This vignette goes through all the functionality of the package. If you want to see examples with real data, you can refer to vignette('examples', 'ggHoriPlot').

Introduction

The data used through this vignette are tables with sine waves, which aims to mimic time-series data. The data looks like this:

x = 1:300
y = x * sin(0.1 * x)
dat_tab <- tibble(x = x,
       xend = x+0.9999,
       y = y)

x = 1:400
y = x * sin(0.2 * x) + 100
dat_tab_bis <- tibble(x = x,
       xend = x+0.9999,
       y = y)

tab_tot <- mutate(dat_tab, type = 'A') %>% 
  bind_rows(mutate(dat_tab_bis, type='B'))

tab_tot %>% 
  ggplot() +
  geom_line(aes(x, y)) +
  facet_wrap(~type, scales = 'free_y', ncol = 1) +
  theme_few()

This representation of the dataset is fine if we only have a few waves. However, if we aim to represent and compare time series with many entries, it might be challenging to plot them as line charts. A more convenient way to plot this type of datasets are horizon plots, which are able to condense the data but still retain all the information. You can learn more about horizon plots here.
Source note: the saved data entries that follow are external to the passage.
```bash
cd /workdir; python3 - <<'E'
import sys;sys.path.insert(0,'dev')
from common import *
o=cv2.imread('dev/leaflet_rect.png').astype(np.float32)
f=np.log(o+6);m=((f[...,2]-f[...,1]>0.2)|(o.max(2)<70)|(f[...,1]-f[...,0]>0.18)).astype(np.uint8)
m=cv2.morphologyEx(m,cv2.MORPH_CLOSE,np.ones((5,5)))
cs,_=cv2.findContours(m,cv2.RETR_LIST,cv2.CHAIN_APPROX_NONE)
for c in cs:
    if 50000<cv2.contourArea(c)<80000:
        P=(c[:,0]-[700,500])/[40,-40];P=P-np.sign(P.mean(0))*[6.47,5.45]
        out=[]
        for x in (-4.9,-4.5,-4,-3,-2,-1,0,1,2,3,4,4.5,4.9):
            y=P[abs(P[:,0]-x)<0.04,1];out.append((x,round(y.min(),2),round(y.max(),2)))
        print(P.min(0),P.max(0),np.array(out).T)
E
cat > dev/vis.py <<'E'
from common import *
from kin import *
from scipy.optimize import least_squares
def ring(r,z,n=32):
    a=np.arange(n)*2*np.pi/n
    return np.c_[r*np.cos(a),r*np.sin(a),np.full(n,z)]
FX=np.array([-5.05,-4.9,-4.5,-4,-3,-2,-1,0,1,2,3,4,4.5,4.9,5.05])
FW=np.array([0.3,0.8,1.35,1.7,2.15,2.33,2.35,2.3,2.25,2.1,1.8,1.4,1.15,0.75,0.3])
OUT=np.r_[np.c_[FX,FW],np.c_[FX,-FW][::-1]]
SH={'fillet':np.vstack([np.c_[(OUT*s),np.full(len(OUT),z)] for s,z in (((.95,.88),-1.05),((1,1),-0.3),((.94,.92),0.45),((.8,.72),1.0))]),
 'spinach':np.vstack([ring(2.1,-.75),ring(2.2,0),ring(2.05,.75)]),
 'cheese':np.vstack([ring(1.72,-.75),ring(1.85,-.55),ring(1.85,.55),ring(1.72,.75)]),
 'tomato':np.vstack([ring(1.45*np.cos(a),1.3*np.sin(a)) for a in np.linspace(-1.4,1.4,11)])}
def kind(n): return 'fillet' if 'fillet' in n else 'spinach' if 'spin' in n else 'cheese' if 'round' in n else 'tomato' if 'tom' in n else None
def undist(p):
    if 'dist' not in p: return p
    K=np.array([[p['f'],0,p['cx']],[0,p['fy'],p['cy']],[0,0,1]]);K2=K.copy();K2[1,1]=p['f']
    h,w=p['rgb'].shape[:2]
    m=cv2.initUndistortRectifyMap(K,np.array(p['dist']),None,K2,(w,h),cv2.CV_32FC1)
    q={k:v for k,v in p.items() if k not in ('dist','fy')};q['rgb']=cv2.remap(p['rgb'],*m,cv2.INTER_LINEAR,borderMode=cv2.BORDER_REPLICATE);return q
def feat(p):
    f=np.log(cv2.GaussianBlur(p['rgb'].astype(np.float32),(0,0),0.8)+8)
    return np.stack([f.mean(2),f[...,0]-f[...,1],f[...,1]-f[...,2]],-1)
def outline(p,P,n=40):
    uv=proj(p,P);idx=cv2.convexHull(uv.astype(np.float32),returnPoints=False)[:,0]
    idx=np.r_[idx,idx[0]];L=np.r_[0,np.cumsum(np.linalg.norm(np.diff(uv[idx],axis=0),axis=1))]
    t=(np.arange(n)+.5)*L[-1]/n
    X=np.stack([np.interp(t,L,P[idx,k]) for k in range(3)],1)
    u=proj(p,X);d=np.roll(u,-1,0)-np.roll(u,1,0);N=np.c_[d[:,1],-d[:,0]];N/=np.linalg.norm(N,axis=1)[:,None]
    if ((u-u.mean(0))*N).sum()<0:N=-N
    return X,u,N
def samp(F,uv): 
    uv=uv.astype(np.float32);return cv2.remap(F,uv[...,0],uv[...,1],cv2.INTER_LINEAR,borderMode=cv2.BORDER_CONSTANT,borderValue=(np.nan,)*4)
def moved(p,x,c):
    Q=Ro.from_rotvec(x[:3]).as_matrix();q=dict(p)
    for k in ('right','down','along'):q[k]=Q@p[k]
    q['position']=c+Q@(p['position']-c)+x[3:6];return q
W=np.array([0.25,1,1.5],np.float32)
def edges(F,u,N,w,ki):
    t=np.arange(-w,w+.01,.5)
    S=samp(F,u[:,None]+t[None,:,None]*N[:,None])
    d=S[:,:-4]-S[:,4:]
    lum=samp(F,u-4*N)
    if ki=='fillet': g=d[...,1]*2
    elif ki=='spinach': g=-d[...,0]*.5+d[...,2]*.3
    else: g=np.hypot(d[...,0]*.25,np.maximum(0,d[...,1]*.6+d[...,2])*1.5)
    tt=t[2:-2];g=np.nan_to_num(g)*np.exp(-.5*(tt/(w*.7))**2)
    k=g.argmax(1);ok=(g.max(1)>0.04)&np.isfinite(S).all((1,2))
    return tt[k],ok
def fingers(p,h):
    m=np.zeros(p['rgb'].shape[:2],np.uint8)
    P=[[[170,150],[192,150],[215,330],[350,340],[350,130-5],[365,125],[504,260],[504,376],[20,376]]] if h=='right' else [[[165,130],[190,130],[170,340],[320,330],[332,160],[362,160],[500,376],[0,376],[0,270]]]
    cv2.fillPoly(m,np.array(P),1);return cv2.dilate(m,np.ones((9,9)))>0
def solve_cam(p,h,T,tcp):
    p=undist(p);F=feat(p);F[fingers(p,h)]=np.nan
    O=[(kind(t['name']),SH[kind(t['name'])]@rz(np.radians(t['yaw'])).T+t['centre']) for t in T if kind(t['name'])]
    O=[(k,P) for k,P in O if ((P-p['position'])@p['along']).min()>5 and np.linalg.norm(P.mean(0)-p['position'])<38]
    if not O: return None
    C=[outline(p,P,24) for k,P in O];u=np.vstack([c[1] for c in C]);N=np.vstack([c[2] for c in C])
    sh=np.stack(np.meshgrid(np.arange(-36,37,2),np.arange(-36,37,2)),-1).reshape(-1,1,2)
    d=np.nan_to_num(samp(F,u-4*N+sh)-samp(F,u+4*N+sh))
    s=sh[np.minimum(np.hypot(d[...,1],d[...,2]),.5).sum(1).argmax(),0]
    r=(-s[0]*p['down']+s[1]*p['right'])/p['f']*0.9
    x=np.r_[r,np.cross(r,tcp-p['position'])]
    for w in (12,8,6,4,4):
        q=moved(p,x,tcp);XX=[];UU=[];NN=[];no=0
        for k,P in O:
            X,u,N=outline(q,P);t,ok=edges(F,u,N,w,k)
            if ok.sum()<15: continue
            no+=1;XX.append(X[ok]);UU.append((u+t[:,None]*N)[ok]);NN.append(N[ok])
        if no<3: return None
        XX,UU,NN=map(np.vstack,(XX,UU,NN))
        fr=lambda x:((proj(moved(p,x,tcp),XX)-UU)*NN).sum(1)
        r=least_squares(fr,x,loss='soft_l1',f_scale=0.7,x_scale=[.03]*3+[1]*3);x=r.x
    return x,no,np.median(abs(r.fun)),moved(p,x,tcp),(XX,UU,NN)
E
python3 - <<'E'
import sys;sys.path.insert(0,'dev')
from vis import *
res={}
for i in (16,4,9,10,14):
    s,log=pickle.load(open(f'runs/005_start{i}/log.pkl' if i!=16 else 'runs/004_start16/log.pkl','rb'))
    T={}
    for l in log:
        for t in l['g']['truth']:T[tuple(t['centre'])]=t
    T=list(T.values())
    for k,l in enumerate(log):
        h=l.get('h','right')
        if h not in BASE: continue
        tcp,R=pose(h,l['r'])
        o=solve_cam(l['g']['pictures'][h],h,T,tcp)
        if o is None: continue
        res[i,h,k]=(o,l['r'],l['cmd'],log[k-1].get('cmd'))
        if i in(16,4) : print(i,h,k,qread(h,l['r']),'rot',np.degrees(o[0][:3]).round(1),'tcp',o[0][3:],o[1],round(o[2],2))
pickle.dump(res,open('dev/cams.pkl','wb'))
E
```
ggHoriPlot allows you to easily build horizon plots in ggplot2. First we will load the package and a helper functions that can be used to visualize and compare horizon plots and line charts.

library(ggHoriPlot)


plotAllLayers <- function(dat, ori, cutpoints, colors){
  # Helper function to plot the origin and cutpoints 
  # of the horizon plot for comparison
  p <- ggplot()
  acc <- 1
  for (i in cutpoints[cutpoints<=ori]) { 
    colo <- colors[acc]
    p <- p + geom_ribbon(aes(x = x, y = y, ymin = y, ymax = ori),
                         fill = colo,
              data = mutate(dat, y = ifelse(between(y, i, ori), y, 
                                                ifelse(y<ori, i, ori))))
    acc <- acc+1
  }
  for (i in cutpoints[cutpoints>=ori]) { 
    colo <- colors[acc]
    p <- p + geom_ribbon(aes(x = x, y = y, ymin = ori, ymax = y),
                         fill = colo,
              data = mutate(dat, y = ifelse(between(y, ori, i), y, 
                                                ifelse(y>ori, i, ori))))
    acc <- acc+1
  }
  
  
  p+geom_line(aes(x, y), data=dat)+
    theme_few()
}

We are now all set! By using geom_horizon() we can add a layer in the ggplot2 framework to build a horizon plot.

a <- dat_tab %>% 
  ggplot() +
  geom_horizon(aes(x = x, y=y)) 

a

The default ggplot2 fill colors might not be the best choice of palette for horizon plots. Instead, we can use the scale_fill_hcl() function to choose an appropriate color scheme. The default palette will color low values red and large values blue.

a <- dat_tab %>% 
  ggplot() +
  geom_horizon(aes(x = x, y=y)) +
  theme_few()  +
  scale_fill_hcl()

a

To understand how horizon plots are related to line charts, we can plot both side by side.

a <- dat_tab %>% 
  ggplot() +
  geom_horizon(
    aes(x = x, 
    y=y)
  ) +
  theme_few()  +
  scale_fill_hcl()

cutpoints  <- tibble(
  cuts = c(78.48221,  172.74027,  266.99833, -110.03390, -204.29196, -298.55001),
  names = c('ypos1', 'ypos2', 'ypos3', 'yneg1', 'yneg2', 'yneg3'), 
  color = c("#D7E2D4", "#36ABA9", "#324DA0", "#F6DE90", "#E78200", "#A51122")
) %>% 
  mutate(names = factor(names, rev(names))) %>% 
  arrange(names)


mid <- sum(range(dat_tab$y, na.rm = T))/2

b <- plotAllLayers(dat_tab, mid, cutpoints$cuts, cutpoints$color)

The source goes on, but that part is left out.